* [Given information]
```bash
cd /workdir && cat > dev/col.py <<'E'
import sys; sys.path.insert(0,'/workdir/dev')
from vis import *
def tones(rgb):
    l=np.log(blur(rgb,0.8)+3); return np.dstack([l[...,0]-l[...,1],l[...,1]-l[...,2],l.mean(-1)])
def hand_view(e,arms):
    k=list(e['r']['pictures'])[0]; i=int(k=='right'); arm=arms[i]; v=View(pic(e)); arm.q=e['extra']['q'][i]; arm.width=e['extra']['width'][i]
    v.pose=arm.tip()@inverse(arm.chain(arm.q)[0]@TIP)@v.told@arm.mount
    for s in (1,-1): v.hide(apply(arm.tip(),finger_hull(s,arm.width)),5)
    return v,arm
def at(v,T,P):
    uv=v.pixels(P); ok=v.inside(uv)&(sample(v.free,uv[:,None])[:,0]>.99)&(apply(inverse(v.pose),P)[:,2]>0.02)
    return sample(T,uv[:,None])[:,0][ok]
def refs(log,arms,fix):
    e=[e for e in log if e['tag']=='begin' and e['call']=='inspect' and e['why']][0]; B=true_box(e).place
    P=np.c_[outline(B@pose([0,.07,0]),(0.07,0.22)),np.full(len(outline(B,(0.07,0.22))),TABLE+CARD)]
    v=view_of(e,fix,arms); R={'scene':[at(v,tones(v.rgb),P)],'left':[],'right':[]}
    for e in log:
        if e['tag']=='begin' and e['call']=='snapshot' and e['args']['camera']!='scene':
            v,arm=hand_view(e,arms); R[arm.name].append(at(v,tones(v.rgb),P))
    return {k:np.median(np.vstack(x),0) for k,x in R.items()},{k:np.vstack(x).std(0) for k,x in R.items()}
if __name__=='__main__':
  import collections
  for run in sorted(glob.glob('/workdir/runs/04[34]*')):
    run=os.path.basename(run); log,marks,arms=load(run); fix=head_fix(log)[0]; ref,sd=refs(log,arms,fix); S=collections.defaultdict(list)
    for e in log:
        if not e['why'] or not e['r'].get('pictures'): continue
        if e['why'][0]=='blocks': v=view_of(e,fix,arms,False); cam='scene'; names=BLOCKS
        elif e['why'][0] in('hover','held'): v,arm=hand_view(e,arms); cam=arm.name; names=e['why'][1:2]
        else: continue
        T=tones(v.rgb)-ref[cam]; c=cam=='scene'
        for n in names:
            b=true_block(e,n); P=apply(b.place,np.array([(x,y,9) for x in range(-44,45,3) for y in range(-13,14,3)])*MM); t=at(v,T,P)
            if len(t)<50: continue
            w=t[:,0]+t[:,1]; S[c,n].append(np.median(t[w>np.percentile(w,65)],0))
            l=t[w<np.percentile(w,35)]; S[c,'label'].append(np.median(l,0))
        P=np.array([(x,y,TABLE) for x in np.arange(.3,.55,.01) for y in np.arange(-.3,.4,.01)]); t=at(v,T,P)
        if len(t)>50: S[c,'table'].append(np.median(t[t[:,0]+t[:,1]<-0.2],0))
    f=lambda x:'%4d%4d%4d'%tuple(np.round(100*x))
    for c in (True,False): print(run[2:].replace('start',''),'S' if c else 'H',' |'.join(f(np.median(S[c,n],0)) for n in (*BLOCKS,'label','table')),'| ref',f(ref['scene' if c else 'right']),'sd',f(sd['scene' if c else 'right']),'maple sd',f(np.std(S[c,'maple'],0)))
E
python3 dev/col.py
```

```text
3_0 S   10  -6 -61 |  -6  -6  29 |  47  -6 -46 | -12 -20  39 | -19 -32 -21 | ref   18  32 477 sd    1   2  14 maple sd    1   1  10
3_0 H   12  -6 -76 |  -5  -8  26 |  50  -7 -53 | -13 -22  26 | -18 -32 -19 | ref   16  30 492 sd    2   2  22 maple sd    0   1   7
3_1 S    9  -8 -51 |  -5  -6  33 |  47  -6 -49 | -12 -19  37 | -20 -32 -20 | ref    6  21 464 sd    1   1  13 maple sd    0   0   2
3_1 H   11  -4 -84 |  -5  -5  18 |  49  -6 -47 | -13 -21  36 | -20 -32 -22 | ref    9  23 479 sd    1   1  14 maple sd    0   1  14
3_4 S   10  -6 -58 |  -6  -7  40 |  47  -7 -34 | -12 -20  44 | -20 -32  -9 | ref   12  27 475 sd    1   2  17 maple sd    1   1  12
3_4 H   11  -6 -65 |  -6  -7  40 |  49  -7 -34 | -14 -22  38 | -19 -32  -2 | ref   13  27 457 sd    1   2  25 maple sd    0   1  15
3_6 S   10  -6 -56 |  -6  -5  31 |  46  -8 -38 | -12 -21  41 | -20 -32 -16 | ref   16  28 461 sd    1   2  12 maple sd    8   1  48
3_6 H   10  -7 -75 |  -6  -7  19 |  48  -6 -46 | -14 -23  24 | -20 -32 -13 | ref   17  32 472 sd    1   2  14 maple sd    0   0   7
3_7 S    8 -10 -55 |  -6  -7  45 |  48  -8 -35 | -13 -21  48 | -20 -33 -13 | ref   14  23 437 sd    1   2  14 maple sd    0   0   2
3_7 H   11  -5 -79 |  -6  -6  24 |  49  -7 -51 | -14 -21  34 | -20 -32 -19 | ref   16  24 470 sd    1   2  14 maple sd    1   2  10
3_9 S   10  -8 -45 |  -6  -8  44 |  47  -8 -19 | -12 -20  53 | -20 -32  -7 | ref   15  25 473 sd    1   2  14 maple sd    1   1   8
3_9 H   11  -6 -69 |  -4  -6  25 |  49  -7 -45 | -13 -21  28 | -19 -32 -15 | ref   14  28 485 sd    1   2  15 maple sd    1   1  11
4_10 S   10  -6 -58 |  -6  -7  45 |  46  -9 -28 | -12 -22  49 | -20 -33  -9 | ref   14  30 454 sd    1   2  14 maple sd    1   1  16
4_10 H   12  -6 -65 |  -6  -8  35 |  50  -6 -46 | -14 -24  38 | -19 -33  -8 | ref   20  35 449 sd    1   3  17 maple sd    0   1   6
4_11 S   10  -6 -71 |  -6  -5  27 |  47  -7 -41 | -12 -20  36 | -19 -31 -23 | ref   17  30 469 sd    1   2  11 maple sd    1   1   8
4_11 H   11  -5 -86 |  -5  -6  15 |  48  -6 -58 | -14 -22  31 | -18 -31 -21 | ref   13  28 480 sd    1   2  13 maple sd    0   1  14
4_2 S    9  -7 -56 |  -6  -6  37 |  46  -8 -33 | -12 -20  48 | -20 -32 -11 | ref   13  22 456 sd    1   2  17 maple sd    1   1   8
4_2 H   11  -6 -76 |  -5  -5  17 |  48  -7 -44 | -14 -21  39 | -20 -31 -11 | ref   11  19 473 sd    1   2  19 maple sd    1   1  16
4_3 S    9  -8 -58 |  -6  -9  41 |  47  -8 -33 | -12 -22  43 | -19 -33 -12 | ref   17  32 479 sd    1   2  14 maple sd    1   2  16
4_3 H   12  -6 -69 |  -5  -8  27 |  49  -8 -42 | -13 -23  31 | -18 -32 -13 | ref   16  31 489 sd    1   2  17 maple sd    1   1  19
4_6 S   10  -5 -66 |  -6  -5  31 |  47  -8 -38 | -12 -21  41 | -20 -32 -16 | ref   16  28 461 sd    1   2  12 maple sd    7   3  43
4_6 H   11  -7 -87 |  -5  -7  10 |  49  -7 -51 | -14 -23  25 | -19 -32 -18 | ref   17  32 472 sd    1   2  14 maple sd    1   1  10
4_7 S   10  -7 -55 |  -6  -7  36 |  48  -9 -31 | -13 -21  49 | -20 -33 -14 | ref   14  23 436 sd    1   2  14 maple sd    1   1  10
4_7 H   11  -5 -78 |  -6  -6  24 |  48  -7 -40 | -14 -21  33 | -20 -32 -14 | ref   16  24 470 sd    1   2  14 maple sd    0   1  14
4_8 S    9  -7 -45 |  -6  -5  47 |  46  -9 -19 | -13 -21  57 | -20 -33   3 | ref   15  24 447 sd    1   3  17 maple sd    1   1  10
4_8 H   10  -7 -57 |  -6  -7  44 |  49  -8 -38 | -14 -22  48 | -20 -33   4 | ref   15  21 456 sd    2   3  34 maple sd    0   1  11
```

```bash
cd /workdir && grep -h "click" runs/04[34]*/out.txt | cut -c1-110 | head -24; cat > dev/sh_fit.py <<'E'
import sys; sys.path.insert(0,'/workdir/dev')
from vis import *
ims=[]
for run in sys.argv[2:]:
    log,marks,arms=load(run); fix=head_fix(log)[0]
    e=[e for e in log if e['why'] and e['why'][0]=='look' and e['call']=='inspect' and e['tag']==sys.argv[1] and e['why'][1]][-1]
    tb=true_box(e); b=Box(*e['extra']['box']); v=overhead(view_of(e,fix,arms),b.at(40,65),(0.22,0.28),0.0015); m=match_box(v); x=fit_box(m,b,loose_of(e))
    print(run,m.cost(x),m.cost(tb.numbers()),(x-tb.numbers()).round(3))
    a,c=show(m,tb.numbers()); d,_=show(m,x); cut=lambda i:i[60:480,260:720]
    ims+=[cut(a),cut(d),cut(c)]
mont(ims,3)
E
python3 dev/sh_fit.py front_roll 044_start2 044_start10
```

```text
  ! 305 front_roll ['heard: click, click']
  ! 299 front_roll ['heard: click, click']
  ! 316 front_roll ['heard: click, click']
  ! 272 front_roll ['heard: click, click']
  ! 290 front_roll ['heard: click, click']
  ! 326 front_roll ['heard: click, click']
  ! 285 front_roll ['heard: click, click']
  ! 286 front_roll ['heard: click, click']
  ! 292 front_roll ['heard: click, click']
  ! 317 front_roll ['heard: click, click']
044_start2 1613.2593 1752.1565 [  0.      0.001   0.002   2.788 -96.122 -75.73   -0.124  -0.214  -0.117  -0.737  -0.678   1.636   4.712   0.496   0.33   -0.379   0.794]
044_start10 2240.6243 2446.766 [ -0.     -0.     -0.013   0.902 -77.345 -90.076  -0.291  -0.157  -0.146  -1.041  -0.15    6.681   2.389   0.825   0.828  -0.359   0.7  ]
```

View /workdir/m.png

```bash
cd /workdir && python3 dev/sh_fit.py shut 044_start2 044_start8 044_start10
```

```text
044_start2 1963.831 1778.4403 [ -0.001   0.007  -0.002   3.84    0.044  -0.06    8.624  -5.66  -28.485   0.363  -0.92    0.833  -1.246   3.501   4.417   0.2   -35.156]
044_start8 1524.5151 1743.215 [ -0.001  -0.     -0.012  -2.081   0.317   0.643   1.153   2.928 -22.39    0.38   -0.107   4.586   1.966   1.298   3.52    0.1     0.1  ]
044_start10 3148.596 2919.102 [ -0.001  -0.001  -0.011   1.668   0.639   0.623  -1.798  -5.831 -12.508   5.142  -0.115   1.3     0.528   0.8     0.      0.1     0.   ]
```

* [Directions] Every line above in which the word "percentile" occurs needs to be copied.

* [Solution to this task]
            w=t[:,0]+t[:,1]; S[c,n].append(np.median(t[w>np.percentile(w,65)],0))
            l=t[w<np.percentile(w,35)]; S[c,'label'].append(np.median(l,0))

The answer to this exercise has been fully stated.